The Secret of Nightingale Wood by Lucy Strange (9781338157475)
This British debut is a riveting look at mental illness after the First World War. Henry and her family have moved to Hope House, but Henry’s mother isn’t herself and soon is prescribed absolute bed rest, medicated to keep her asleep most of the time and her door is locked so Henry can’t see her. Henry is left in the rented house with her new baby sister and their nanny who also cares for Henry’s mother. Her father has left to work out of the country. Meanwhile, Henry is drawn to the woods on the property and there she meets a woman who lives on her own in a rundown caravan. She also starts to see and speak to the ghost of her dead brother. As Henry works to figure out what is happening to her mother and how she can reach her, doctors begin to threaten to take her mother to an asylum and hint at the kinds of treatments they might do. Henry soon becomes the only one able to rescue them all.
Strange writes with an eye for detail and a flair for metaphors that create a deep and lush mood throughout this novel. Her writing invites us all to explore darkness, the drama of woods at night and to make friends with those haunting us. The historical setting in Britain is particularly well drawn. The invasive treatments for depression are hinted at, just enough for young readers to understand the threat but not enough for them to be truly frightened.
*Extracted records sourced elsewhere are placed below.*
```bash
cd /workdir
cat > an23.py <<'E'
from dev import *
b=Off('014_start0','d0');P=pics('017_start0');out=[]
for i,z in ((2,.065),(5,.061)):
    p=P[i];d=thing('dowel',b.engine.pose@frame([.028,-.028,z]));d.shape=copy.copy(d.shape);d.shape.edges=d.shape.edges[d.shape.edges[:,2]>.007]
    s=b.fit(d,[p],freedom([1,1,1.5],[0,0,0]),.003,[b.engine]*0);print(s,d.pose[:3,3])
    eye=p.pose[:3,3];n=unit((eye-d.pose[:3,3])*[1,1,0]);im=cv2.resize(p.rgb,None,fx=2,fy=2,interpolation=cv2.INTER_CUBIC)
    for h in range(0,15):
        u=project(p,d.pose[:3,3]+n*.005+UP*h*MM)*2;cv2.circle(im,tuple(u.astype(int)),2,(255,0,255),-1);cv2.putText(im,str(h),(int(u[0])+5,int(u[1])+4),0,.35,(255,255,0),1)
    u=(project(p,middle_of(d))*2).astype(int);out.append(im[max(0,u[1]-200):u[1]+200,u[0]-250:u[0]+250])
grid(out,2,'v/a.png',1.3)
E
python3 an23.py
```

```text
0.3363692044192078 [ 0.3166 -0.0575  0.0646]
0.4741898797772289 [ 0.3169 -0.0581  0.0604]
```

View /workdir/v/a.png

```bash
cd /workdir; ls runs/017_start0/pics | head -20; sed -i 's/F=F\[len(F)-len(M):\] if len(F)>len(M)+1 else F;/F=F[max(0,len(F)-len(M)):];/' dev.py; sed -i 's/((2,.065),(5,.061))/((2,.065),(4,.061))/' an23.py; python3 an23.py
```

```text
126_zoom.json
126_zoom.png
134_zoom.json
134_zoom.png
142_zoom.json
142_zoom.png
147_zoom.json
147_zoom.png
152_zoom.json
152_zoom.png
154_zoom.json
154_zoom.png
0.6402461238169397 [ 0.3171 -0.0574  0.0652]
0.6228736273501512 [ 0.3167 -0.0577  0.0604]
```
Henry is a grand heroine. She finds herself far out of her depth in this novel and yet navigates dealing with adults with grace and a certain style. She understands more than the adults in the novel give her credit for and in the end she figures out how best to fix the problems herself, with some help from her grownup friends.
This British import will be enjoyed by fans of classics who will enjoy the historical setting and call for one girl to be the hero. Appropriate for ages 9-12.
Reviewed from ARC provided by Scholastic.